When using BenchmarkHost (Host mode), all configuration can be driven from the command line. BenchmarkHost.Create(args) parses args automatically - no argument-parsing library required.

Usage

bash
dotnet run -- [options]

Or with a published binary:

bash
MyApp.Benchmarks [options]

Options

--filter <pattern>

Run only benchmarks whose fully-qualified name (ClassName.MethodName) matches the glob pattern.

bash
dotnet run -- --filter String*          # all benchmarks in any class starting with "String"
dotnet run -- --filter *.Contains*      # any method containing "Contains"
dotnet run -- --filter StringBenchmarks.Concat   # exact match

Glob rules: * matches any sequence of characters. Matching is case-insensitive. If a class has no matching methods after filtering, it is skipped entirely.


--iterations <n>

Number of measured iterations per benchmark. Valid range: 0 to 100 000. Default: 200. Use --dry-run to skip measurement entirely rather than setting this to 0 manually.

bash
dotnet run -- --iterations 1000

--warmup <n>

Number of warmup iterations per benchmark. Valid range: 0 to 10 000. Default: 25.

bash
dotnet run -- --warmup 50

--confidence <value>

Confidence level for the margin of error in the Error column. Must be a decimal strictly between 0 and 1. Default: 0.95.

bash
dotnet run -- --confidence 0.99

--reporter <type>

Add a reporter by name. Can be specified multiple times to stack reporters. Built-in reporters:

NameReporterOutput
jsonJsonReporterJSON file in the current directory (or --output directory)
markdownMarkdownReporterMarkdown file
csvCsvReporterCSV file

The console reporter is provided by the NBenchmark.Console package. When the package is referenced, it self-registers automatically and becomes available via --reporter console - no special setup needed.

bash
dotnet run -- --reporter markdown
dotnet run -- --reporter json --reporter csv
dotnet run -- --reporter console

Reporters from external packages self-register through the same mechanism: reference the package, use --reporter <name> from the CLI. No per-reporter configuration needed in the host.


--output <directory>

Set the output directory for file reporters. Must be a path under the current working directory. Default: current directory.

bash
dotnet run -- --reporter markdown --output ./results

WARNING

The output directory must already exist. MarkdownReporter and CsvReporter will throw a DirectoryNotFoundException if it does not (JsonReporter creates it automatically).


--order <mode>

Control the order benchmarks run in.

ValueBehaviour
randomFisher-Yates shuffle, random seed each run. (default)
declarationRun in the order methods are declared in the class.
bash
dotnet run -- --order declaration

--seed <n>

Set a fixed integer seed for the random run order. Produces a reproducible ordering across runs.

bash
dotnet run -- --seed 42

Has no effect when --order declaration is used.


--list

List all discovered benchmarks without running them. Useful for verifying that your classes and methods are being found.

bash
dotnet run -- --list

Output:

── StringBenchmarks ──
    Concat - current production implementation
    Interpolate
── DatabaseBenchmarks ──
    RunQuery

--dry-run

Skip measurement entirely. Equivalent to --iterations 0 --warmup 0: benchmark classes are discovered, setup/teardown is wired up, and instances are created - but the benchmark body is never invoked. Use it to confirm that your classes are discovered and your DI wiring is correct before committing to a full run.

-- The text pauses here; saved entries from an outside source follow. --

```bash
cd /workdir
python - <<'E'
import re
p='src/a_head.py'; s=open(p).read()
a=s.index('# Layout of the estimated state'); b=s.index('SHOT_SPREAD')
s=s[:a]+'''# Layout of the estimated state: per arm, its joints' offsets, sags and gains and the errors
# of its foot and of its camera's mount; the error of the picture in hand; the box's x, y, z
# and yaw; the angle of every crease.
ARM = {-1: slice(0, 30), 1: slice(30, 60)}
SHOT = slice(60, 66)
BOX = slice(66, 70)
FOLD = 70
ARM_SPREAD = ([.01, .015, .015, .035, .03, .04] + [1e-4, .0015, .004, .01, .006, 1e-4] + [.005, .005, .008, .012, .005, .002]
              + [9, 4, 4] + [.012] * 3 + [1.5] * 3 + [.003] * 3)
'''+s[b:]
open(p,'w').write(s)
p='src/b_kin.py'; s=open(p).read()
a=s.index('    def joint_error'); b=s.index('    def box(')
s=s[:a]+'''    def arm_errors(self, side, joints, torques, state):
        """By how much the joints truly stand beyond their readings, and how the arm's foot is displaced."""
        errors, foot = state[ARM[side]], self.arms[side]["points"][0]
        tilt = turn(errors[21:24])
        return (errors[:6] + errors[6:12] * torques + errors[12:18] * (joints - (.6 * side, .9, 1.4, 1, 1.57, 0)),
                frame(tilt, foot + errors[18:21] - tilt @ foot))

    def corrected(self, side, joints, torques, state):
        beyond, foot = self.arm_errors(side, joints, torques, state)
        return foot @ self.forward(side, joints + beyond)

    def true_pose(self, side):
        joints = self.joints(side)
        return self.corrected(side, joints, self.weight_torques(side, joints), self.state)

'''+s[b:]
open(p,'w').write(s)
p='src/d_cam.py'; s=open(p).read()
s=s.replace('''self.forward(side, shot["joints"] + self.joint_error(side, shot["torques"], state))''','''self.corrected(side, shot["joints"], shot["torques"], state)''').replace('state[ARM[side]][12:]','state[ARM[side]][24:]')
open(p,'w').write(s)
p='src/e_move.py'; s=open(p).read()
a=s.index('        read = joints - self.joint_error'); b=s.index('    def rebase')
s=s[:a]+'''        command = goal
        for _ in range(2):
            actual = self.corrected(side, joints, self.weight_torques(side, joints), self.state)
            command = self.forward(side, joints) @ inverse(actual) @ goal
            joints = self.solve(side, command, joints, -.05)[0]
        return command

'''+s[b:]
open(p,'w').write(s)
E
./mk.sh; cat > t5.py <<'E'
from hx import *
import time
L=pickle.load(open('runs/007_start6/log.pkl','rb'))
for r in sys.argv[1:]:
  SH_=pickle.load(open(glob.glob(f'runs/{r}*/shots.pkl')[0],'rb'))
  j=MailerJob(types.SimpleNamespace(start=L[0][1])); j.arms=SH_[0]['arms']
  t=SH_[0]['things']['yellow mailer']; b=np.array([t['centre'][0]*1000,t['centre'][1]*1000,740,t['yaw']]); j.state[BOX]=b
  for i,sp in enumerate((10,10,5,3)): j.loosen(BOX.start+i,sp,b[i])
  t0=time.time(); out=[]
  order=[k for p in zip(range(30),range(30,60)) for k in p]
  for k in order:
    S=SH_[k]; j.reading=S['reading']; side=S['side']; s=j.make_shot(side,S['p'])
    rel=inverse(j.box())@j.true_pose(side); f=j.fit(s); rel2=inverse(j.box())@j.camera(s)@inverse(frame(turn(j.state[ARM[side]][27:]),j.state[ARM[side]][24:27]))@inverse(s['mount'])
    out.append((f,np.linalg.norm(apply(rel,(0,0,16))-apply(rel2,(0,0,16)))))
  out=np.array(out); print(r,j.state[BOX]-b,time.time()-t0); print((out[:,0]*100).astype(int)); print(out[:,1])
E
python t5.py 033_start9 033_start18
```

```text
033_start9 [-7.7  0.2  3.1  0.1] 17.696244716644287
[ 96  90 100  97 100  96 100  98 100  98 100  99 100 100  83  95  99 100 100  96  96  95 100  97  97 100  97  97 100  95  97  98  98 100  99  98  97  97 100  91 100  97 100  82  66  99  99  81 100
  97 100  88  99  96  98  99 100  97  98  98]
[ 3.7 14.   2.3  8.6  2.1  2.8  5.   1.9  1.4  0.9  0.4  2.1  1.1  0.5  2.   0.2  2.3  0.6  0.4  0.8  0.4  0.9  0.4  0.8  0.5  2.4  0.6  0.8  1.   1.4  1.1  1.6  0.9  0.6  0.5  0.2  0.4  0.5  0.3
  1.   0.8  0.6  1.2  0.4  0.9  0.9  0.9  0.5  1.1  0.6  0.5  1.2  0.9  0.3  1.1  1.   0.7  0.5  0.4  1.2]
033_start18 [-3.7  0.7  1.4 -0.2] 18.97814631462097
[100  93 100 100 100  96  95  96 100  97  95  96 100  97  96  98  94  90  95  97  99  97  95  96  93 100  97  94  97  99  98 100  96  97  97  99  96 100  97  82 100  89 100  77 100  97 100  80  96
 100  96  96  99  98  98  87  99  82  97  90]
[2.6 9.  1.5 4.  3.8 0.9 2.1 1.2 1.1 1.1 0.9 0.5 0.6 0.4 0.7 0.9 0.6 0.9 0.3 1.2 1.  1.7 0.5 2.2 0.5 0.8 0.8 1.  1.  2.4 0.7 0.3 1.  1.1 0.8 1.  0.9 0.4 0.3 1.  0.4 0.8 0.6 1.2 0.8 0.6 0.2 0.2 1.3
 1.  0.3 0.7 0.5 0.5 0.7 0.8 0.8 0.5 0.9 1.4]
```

To invoke the body exactly once without warmup (e.g., a quick smoke test), use --iterations 1 --warmup 0 instead.

bash
dotnet run -- --dry-run

--help / -h

Print help text and exit.

bash
dotnet run -- --help

--threshold-pct <n>

Causes the run to fail with exit code 1 if any benchmark regresses more than n% against the baseline. n must be a positive integer (1 or greater). The regression check compares median execution times: a benchmark is considered regressed if candidate.Median / baseline.Median > 1.0 + (n / 100.0).

If the selected baseline median is 0, ratio math is undefined. In that case, any non-baseline benchmark with a positive median is treated as regressed.

The baseline is the benchmark marked [Benchmark(Baseline = true)], or the fastest benchmark (lowest median) if no baseline is explicitly set. Errored benchmarks are excluded from the check.

Example: --threshold-pct 10 fails the run when any benchmark is more than 10% slower than the baseline.


Exit codes

CodeMeaning
0The run completed. Errored benchmarks are recorded in the results but are not fatal and do not affect the exit code.
1One or more argument errors were detected during parsing: unknown flag, missing flag value, value out of range (--iterations, --warmup), invalid format (--confidence, --seed), unknown reporter name (--reporter), or a benchmark exceeded the --threshold-pct regression limit.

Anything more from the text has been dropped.